Norovirus infections are increasingly being recognized as important causes of diarrhea in hematopoietic stem cell transplantation (HSCT) recipients. This retrospective study aimed to evaluate the cumulative incidence, risk factors, and outcomes of norovirus infection in pediatric HSCT recipients. Among 55 patients age <21 years who underwent first HSCT between July 2007 and June 2011, 49 patients developed diarrhea and had stool tested for norovirus. Eight of these patients were found to be infected with norovirus. All were sporadic cases and manifested with nausea, vomiting, and diarrhea. The median age of these patients was 5.2 years (range, 0.5-18.5 years). Six were males.

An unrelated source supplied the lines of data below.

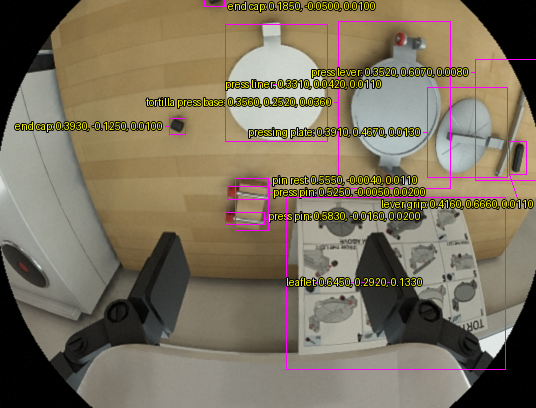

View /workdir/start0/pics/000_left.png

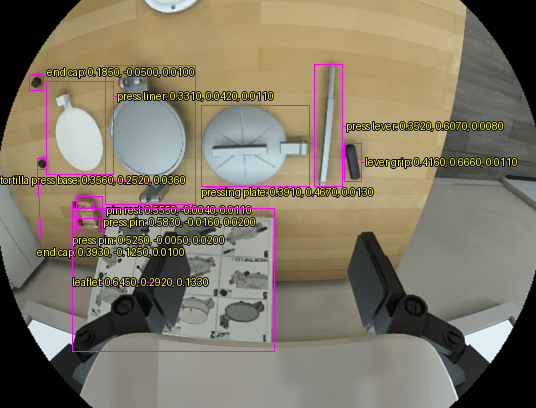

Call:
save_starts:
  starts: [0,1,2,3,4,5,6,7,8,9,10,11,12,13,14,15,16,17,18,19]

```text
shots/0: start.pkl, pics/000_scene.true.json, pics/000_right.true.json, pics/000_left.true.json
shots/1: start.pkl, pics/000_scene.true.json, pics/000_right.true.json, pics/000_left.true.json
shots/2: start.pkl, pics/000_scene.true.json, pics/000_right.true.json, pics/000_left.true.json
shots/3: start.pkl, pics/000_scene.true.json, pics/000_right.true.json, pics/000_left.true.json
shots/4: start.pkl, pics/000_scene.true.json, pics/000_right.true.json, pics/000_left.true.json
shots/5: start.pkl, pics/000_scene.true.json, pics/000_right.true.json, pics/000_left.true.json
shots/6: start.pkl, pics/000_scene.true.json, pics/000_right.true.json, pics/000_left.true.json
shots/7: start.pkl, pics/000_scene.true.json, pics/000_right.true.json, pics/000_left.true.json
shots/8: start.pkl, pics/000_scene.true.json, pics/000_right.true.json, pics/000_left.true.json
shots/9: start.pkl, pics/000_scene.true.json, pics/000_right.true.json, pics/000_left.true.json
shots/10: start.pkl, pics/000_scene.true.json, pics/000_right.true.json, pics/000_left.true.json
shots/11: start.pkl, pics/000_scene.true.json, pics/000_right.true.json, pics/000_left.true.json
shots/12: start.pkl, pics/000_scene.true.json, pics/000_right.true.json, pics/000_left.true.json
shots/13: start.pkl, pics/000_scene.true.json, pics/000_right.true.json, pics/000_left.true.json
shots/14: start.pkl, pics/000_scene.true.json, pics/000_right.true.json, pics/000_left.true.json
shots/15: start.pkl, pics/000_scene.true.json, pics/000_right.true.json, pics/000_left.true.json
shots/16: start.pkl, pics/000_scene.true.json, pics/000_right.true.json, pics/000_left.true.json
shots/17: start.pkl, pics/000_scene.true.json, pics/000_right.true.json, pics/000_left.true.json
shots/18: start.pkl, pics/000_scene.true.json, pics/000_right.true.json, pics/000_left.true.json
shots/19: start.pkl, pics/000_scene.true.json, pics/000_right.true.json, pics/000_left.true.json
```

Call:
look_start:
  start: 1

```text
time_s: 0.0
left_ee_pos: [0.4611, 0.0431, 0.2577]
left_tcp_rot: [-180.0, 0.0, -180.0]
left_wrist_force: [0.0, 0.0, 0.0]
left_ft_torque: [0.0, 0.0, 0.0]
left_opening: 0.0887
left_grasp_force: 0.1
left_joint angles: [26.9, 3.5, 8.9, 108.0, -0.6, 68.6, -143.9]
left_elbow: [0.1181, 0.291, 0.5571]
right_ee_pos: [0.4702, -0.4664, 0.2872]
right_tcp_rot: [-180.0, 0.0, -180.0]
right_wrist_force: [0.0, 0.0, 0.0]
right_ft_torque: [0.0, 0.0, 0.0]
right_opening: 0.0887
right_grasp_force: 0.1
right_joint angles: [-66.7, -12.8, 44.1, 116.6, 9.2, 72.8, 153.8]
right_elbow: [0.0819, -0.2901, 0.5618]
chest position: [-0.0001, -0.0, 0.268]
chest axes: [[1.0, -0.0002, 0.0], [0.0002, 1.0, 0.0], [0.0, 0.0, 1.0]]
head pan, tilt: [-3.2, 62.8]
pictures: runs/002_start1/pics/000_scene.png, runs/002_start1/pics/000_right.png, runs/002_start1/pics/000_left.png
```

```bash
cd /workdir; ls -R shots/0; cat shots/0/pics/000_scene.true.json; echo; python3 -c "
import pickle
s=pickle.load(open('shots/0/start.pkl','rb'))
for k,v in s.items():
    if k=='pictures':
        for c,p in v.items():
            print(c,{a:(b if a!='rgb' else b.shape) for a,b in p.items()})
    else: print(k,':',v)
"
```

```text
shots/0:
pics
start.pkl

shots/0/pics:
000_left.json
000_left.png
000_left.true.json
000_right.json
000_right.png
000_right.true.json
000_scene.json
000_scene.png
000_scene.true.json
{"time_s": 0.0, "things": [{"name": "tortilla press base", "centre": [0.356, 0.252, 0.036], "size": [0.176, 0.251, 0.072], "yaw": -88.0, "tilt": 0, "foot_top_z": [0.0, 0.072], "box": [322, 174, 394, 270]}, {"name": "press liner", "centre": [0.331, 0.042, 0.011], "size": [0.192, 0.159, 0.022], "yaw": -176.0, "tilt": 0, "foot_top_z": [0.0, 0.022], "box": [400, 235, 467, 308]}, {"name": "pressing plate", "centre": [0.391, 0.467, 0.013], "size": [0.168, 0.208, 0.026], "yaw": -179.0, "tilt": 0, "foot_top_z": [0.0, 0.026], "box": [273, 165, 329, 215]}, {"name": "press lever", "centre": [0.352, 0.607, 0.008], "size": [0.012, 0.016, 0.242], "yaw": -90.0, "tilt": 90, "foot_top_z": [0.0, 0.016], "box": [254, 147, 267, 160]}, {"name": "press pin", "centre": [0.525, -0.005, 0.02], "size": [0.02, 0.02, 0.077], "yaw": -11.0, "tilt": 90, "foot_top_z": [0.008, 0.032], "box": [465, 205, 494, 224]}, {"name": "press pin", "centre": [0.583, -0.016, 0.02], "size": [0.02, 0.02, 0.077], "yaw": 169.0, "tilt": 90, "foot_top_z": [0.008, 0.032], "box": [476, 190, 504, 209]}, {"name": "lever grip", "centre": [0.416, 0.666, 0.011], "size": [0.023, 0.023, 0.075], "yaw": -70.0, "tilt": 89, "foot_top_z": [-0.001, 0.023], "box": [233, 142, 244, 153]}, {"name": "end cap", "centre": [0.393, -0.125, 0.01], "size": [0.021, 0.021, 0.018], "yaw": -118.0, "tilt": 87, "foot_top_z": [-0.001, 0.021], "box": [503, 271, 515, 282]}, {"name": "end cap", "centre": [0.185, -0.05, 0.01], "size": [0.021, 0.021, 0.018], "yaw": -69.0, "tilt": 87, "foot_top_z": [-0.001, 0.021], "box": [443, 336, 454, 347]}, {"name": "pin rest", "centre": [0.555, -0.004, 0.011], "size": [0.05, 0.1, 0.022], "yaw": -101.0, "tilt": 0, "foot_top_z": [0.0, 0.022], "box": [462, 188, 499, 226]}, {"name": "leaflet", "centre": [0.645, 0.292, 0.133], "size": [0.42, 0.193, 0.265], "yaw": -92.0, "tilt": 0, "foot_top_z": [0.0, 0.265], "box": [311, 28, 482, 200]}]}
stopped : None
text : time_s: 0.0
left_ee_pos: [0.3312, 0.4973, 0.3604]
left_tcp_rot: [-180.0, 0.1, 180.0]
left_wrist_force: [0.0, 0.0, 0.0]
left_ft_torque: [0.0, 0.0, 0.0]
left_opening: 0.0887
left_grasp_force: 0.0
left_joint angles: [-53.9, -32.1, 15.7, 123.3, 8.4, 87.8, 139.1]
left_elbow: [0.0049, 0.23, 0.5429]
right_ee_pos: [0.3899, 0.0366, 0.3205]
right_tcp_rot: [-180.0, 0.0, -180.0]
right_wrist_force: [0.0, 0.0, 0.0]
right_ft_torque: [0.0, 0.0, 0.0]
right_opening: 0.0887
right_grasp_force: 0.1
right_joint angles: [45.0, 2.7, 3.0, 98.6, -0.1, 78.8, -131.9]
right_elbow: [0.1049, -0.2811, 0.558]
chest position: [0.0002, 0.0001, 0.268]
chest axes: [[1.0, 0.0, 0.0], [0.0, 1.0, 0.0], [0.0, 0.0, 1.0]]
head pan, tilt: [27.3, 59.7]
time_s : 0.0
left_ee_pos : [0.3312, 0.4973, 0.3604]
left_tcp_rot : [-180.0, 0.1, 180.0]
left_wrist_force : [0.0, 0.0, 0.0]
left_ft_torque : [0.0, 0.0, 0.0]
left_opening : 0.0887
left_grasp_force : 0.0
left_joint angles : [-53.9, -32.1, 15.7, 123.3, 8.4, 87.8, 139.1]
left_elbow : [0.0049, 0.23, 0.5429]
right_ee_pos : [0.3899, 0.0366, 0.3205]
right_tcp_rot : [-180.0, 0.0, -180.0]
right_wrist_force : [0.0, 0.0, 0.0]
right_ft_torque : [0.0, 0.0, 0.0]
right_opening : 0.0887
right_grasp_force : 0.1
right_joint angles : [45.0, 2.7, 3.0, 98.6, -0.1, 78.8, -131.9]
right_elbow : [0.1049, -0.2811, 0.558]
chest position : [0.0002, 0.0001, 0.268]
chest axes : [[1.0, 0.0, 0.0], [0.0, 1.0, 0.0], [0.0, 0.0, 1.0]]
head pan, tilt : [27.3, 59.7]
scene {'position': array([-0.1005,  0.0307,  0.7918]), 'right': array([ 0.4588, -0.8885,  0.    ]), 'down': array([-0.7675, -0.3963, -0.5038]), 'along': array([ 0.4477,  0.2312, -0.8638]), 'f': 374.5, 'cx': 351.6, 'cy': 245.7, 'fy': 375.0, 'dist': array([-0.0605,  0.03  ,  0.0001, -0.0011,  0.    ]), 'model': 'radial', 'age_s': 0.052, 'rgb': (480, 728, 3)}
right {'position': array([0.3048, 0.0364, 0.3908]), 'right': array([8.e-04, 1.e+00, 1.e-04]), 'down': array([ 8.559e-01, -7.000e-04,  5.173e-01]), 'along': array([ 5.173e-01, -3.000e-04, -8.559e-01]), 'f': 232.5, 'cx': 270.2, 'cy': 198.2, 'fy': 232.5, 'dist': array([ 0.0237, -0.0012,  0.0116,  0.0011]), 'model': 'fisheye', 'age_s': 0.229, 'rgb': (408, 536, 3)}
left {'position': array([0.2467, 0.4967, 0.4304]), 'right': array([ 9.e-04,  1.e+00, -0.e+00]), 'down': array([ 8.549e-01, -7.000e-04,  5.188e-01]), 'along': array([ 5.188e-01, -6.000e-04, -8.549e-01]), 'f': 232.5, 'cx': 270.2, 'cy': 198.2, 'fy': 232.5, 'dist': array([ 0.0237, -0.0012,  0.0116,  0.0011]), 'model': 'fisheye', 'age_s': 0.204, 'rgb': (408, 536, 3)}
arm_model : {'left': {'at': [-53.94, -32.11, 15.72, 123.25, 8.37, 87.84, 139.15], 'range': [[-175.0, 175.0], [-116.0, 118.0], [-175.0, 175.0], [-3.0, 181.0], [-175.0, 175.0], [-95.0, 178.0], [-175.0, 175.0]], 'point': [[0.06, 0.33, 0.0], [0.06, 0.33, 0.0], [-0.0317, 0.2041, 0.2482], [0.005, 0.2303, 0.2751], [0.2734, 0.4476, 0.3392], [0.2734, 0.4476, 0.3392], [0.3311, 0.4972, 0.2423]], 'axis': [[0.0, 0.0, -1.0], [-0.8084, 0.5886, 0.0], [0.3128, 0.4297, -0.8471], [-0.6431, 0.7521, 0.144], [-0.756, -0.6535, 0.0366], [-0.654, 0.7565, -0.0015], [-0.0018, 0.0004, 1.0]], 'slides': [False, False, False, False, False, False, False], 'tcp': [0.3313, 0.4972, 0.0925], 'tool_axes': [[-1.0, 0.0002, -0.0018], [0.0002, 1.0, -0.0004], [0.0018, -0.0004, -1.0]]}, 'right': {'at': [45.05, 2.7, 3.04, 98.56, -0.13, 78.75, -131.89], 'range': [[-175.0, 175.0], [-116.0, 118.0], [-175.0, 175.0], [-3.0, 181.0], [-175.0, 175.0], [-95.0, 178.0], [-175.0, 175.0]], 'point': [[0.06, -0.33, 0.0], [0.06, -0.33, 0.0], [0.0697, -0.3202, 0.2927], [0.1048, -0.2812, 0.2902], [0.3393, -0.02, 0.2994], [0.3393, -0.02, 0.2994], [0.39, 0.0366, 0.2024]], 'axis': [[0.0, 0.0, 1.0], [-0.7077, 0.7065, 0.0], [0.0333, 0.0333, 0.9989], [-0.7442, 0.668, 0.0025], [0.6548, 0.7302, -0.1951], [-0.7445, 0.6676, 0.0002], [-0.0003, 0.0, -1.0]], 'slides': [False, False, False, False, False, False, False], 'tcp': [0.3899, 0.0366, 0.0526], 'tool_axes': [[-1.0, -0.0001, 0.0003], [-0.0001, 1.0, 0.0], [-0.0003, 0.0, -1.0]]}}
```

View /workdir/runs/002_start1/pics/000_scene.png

Seven patients underwent unrelated donor HSCT, and 1 patient underwent autologous cord blood HSCT. Two patients had norovirus infection before HSCT that persisted after transplantation. In the remaining 6 patients, norovirus developed at a median of 36.5 days posttransplantation (range, 5-517 days). The cumulative incidence of norovirus infection was 12.9% at 2 years posttransplantation. Risk factors for norovirus infection included the use of peripheral blood or cord blood as the stem cell source (P = .043) and administration of fludarabine (P = .002) and alemtuzumab (P = .011). The median time to viral clearance was 145 days (range, 13-263 days). Four-year survival was similar in norovirus-infected patients and noninfected patients (56.3% versus 58.3%).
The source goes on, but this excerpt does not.